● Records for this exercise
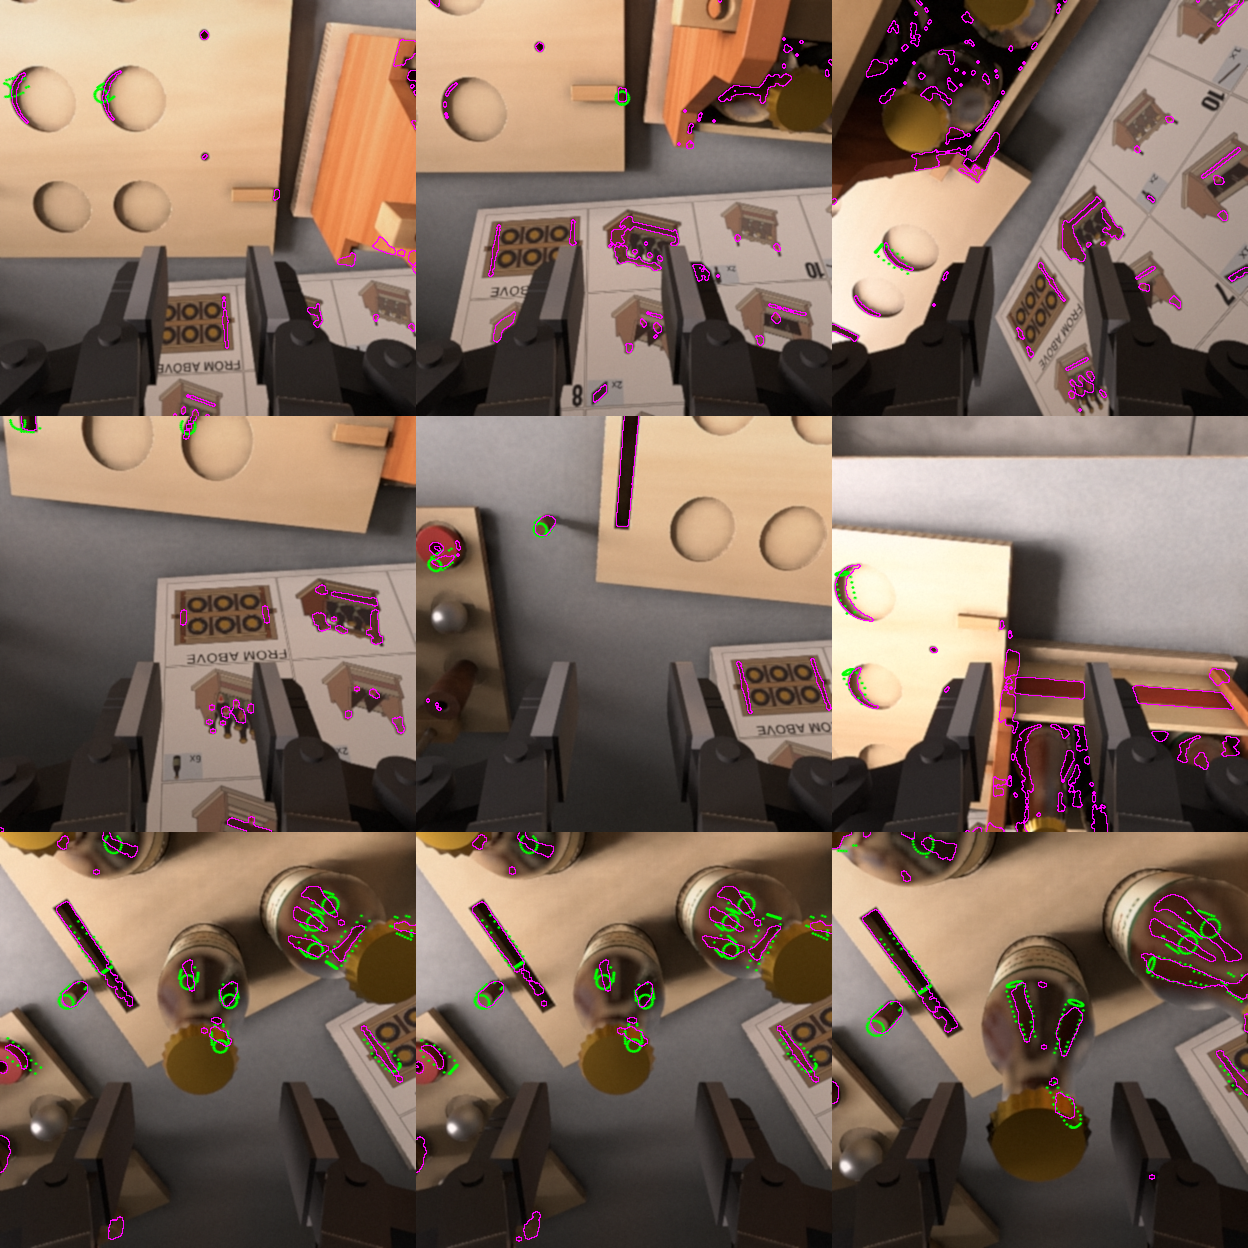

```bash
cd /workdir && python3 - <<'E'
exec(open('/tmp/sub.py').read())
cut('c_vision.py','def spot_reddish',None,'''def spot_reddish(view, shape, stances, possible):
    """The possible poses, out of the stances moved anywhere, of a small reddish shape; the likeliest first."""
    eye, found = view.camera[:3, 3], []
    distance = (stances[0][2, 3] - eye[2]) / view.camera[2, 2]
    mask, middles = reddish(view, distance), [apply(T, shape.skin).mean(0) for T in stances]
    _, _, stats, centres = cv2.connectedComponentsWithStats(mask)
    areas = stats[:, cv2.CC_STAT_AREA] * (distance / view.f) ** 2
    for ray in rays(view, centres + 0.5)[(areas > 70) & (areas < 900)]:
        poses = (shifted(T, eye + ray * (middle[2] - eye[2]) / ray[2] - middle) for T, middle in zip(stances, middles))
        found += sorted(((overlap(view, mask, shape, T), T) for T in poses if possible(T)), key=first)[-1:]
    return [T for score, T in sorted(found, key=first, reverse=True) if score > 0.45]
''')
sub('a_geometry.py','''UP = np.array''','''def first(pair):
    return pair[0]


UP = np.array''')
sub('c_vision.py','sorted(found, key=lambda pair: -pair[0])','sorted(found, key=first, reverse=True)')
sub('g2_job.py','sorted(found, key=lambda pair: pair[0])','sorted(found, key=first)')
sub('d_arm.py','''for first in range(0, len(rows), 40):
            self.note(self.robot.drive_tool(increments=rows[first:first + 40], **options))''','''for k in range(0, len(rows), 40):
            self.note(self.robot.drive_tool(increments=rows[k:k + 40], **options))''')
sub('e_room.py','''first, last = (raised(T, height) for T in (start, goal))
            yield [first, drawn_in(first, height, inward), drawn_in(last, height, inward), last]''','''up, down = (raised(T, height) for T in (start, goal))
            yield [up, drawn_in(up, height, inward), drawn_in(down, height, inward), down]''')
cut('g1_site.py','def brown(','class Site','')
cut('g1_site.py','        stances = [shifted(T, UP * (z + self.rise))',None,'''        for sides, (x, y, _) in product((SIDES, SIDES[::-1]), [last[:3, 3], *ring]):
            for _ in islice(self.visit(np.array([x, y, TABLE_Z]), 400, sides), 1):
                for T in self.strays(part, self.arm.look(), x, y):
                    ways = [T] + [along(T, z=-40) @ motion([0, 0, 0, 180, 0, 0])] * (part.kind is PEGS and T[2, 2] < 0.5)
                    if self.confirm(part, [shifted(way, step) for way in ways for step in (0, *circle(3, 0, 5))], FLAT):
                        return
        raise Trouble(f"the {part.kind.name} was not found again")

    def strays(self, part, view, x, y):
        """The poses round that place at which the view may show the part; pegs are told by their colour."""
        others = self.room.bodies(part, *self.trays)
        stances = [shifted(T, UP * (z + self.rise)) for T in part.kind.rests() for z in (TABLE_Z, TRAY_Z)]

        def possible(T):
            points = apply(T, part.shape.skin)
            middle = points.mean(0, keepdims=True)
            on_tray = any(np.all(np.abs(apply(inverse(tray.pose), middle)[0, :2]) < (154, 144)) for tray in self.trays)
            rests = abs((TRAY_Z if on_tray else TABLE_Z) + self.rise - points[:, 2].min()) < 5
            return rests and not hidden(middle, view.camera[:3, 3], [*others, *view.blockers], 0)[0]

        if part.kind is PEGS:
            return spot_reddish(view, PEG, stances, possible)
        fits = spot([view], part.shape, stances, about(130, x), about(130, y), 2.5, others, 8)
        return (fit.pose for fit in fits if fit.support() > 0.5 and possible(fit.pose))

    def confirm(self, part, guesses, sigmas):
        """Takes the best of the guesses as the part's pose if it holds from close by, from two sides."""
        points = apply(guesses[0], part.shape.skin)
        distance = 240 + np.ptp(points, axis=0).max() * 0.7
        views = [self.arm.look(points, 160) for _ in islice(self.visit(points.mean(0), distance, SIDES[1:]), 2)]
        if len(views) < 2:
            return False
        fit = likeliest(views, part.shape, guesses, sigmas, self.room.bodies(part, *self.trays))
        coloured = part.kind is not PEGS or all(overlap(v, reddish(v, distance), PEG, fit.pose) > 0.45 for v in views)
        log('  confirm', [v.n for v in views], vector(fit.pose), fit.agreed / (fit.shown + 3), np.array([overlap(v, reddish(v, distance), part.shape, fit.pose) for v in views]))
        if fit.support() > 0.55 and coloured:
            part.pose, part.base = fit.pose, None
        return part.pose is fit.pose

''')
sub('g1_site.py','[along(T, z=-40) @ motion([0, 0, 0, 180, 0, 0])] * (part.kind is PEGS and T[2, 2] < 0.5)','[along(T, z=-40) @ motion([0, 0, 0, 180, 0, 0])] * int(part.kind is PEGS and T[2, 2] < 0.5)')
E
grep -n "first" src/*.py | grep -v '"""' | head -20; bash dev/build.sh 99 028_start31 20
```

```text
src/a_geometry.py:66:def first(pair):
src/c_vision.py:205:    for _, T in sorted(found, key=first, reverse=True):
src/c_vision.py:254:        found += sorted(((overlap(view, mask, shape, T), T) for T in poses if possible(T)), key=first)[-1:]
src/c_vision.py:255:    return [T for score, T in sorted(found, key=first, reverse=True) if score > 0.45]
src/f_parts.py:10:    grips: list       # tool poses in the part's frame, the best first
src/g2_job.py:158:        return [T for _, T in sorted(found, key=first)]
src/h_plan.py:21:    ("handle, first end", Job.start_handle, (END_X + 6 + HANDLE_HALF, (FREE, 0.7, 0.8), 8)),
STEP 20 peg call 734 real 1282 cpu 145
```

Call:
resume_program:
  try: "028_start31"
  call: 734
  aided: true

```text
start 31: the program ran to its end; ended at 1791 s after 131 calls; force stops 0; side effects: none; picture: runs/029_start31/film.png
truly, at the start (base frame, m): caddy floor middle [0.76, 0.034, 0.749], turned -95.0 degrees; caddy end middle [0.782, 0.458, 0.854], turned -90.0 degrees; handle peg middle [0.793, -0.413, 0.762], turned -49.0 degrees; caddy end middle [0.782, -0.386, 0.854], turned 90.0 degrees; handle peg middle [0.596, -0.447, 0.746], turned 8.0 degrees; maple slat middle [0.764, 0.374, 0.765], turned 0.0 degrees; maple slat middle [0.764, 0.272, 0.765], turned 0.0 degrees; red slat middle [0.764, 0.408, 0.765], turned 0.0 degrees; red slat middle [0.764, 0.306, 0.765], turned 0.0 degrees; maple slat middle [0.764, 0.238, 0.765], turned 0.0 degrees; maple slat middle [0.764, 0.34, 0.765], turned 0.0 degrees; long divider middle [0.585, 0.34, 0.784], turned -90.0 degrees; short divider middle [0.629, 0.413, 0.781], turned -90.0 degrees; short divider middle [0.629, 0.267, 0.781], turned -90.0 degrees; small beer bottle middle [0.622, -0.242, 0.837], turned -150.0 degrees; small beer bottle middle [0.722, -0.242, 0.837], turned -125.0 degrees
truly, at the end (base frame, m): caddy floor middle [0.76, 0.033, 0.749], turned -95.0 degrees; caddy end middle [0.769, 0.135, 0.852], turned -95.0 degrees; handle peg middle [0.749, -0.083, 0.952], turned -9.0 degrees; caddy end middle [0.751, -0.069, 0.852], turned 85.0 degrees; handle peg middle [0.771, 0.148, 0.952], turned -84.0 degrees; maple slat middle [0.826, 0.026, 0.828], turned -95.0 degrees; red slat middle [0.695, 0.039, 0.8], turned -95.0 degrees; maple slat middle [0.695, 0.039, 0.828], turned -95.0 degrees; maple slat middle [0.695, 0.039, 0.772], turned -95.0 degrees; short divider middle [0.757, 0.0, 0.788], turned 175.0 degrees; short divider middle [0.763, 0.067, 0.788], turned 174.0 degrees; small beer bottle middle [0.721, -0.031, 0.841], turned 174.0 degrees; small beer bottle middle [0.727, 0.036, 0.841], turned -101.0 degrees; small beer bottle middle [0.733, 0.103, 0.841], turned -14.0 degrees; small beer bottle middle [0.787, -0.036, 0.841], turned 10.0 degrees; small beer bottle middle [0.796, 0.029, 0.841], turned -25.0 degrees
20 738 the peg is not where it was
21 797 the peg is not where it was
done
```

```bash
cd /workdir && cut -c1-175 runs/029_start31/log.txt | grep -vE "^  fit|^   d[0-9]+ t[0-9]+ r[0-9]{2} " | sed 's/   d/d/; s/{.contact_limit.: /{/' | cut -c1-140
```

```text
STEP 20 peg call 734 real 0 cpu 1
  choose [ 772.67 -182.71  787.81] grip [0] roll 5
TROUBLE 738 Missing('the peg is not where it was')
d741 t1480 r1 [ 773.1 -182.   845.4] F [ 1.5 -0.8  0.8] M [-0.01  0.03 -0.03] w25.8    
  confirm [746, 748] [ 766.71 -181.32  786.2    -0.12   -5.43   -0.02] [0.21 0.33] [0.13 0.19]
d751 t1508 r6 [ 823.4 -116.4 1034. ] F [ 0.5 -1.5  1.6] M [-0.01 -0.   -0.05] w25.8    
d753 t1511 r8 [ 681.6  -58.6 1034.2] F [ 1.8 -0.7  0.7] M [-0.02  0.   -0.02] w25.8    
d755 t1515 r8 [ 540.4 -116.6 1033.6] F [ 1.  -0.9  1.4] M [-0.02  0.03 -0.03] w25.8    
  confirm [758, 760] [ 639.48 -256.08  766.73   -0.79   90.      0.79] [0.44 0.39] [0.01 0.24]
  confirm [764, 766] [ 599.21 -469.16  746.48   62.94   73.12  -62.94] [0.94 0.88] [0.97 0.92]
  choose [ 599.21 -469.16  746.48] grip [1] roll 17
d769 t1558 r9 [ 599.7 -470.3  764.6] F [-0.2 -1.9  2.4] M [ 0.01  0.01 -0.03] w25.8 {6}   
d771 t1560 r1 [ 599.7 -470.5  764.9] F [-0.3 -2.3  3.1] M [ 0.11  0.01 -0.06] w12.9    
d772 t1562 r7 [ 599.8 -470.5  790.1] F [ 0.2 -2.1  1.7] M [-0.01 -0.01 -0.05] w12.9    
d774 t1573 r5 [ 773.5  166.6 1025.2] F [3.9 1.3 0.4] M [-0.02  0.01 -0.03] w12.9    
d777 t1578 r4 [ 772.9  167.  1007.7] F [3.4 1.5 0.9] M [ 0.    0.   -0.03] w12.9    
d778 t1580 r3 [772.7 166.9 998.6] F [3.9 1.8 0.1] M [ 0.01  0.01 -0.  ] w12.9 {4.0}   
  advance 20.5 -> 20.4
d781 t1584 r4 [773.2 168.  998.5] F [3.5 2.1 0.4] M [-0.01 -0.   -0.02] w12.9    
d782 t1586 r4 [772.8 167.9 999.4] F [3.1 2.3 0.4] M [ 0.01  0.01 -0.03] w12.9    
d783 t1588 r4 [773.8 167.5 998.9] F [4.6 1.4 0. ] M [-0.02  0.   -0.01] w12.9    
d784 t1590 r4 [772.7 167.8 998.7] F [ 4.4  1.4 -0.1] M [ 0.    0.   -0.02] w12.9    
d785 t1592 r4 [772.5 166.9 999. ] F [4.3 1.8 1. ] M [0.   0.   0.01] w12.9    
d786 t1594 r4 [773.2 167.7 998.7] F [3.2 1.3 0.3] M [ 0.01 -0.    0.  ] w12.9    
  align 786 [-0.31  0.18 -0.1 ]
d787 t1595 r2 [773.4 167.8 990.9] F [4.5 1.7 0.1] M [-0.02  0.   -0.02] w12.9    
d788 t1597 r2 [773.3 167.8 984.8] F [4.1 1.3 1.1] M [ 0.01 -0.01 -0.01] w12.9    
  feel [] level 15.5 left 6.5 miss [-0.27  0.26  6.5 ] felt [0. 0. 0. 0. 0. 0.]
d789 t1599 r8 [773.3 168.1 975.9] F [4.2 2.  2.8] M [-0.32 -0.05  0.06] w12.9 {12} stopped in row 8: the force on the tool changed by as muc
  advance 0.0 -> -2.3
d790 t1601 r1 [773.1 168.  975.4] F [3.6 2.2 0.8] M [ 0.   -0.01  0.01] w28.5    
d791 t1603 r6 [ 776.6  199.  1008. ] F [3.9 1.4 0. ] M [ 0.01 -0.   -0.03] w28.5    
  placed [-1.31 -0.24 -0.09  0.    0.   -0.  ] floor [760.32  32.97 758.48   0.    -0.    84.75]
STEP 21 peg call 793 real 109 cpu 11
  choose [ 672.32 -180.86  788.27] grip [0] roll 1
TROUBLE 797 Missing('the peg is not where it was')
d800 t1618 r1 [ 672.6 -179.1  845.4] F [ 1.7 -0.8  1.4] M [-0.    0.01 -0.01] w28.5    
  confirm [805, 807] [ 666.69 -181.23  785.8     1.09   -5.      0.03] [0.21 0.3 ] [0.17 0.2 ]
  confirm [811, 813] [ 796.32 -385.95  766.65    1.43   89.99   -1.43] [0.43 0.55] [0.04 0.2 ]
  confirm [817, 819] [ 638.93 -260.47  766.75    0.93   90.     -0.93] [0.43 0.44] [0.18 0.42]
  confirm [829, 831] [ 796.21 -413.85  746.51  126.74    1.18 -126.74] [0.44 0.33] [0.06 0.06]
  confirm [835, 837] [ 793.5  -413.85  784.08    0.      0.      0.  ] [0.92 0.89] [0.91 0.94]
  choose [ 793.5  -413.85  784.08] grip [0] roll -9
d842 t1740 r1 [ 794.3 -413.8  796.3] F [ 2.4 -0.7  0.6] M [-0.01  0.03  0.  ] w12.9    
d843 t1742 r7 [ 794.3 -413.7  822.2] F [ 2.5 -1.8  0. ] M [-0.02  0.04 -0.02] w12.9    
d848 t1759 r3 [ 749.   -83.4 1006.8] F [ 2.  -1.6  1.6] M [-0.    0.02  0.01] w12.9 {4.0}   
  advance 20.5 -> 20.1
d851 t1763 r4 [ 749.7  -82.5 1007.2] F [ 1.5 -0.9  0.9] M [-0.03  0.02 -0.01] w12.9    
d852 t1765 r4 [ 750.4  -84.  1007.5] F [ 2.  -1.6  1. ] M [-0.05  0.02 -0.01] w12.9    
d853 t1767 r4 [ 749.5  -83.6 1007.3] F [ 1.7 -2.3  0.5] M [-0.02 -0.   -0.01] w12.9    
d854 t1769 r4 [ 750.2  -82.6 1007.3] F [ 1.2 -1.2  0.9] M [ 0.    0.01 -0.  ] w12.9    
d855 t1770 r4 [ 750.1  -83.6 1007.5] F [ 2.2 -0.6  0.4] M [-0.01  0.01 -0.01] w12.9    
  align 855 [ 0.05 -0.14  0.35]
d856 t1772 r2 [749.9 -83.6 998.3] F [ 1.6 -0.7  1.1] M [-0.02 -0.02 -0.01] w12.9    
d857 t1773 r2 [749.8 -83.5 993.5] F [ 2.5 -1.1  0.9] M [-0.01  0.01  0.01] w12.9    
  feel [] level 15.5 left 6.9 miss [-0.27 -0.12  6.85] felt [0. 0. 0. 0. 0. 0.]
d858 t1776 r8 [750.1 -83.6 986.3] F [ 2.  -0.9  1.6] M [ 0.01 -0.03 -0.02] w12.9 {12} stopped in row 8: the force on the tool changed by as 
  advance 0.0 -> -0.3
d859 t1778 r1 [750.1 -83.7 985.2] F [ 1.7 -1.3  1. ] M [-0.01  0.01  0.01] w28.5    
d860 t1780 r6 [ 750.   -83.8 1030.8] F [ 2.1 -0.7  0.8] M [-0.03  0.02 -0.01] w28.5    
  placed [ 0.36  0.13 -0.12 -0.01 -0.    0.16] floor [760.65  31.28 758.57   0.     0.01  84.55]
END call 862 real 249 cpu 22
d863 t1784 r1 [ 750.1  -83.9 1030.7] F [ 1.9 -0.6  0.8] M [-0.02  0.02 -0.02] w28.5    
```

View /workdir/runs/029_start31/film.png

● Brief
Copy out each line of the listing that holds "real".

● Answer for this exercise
STEP 20 peg call 734 real 1282 cpu 145
STEP 20 peg call 734 real 0 cpu 1
STEP 21 peg call 793 real 109 cpu 11
END call 862 real 249 cpu 22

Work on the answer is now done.